A tous points de vue, on voit bien que la loi Khelil est insuffisante pour produire à elle seule le décollage économique devant succéder à la stabilisation du cadre macroéconomique. Mais, puisque réforme “il faut”, autant dire que celle-ci vient beaucoup trop tôt et non pas un peu tard, comme le ministre l’a regretté à l’issue du vote des parlementaires.

Autre exemple qui confirme l’esprit d’une réforme à double vitesse, la privatisation. Aujourd’hui, il est avéré que parmi les entreprises publiques proposées à la cession, ce sont celles à caractère monopolistique qui retiennent la plus grande attention du capital privé, national soit-il ou étranger.
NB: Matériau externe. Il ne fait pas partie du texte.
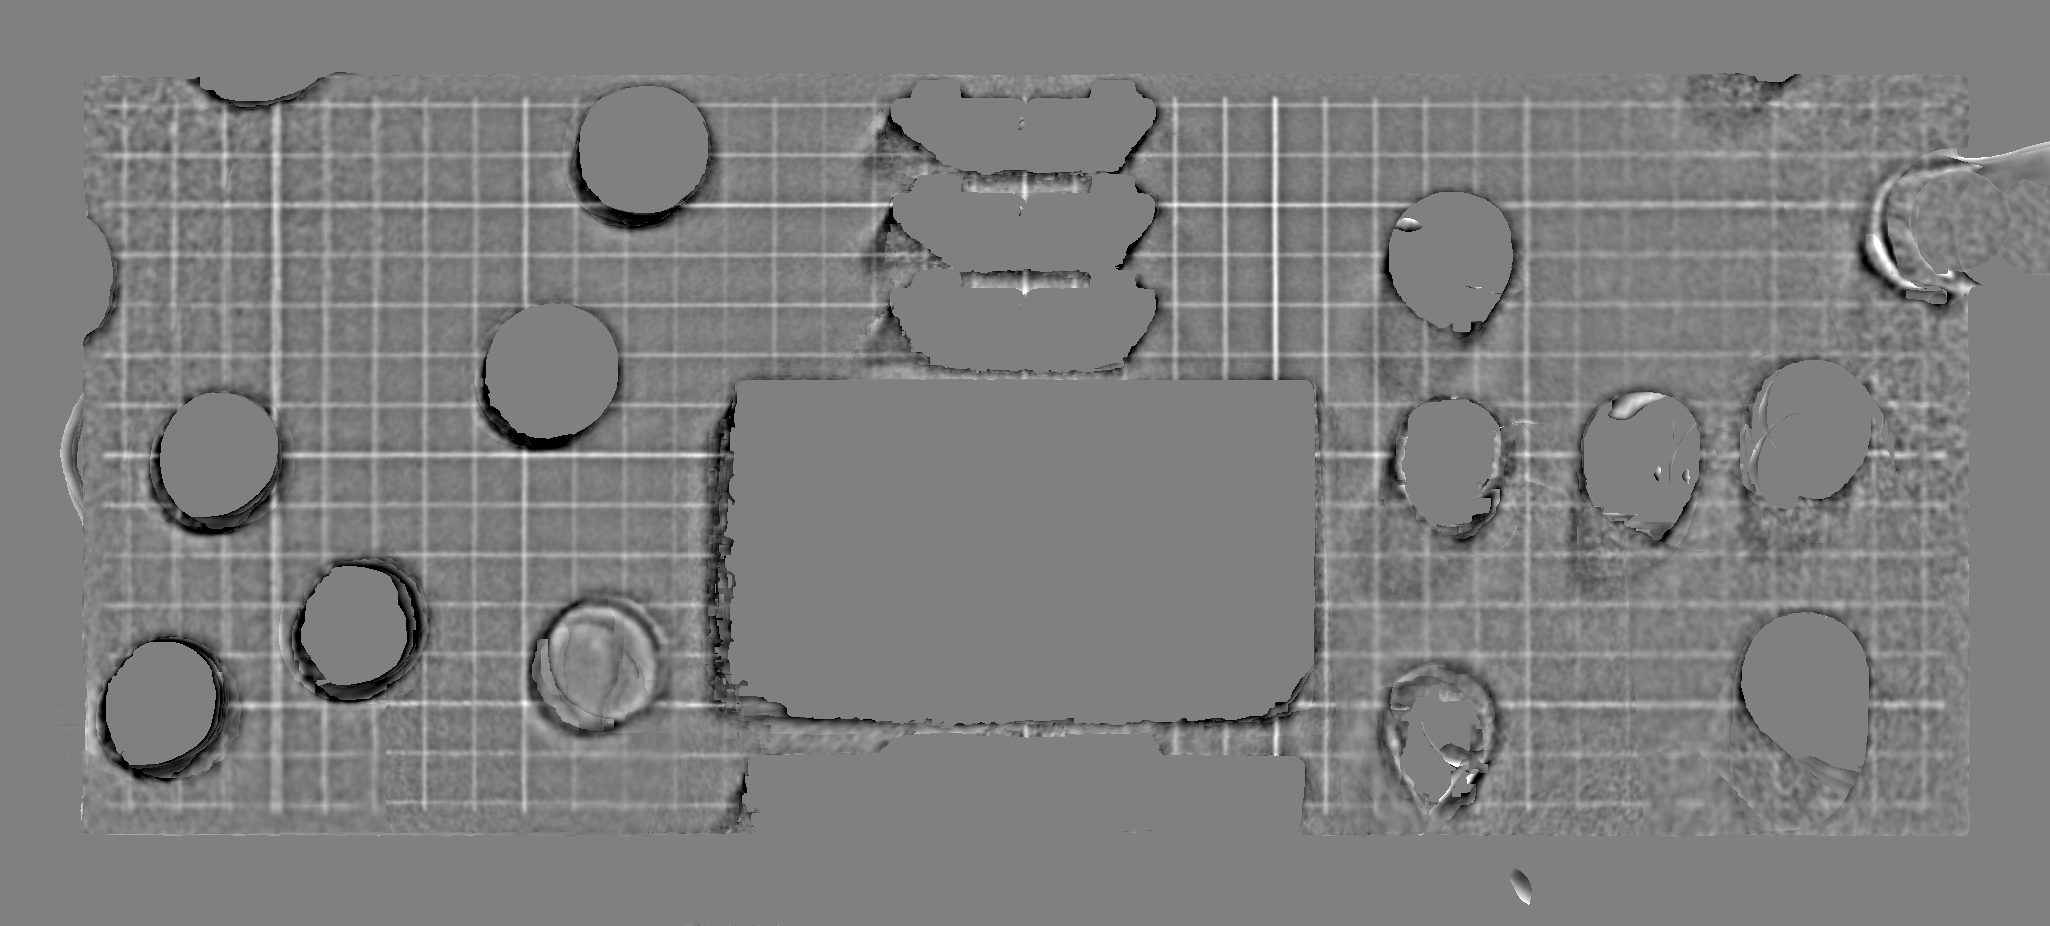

Les grandes entreprises, protégées par l’Etat et sans grande concurrence interne, concentrent le plus de manifestations d’intérêt pour la simple raison qu’elles offrent non pas une activité dans des conditions de marché ouvert, mais un marché rentable qu’elle détiennent sans partage.

De la sorte, le programme du gouvernement consiste non pas à construire une économie, mais à édifier un marché.

On aurait bien voulu que cette démarche soit la bonne. Mais la mise en œuvre d’une orientation ultralibérale sans disposer d’un outil de production performant est porteuse de risques, sinon de dangers. Et plus que tout, elle peut mettre tous les leviers du développement entre les mains d’entreprises étrangères face auxquelles le pouvoir de “régulation” de l’Etat serait insignifiant. Encore faut-il que ce flux massif ait lieu, ce dont on doute fortement. Exemple : l’adhésion de l’Algérie à la zone de libre-échange arabe, avec zéro taux de douane, qui peut se lire comme une franche invitation au capital étranger à s’installer chez les voisins marocain et tunisien chez qui les conditions requises sont, malheureusement, hors d’atteinte.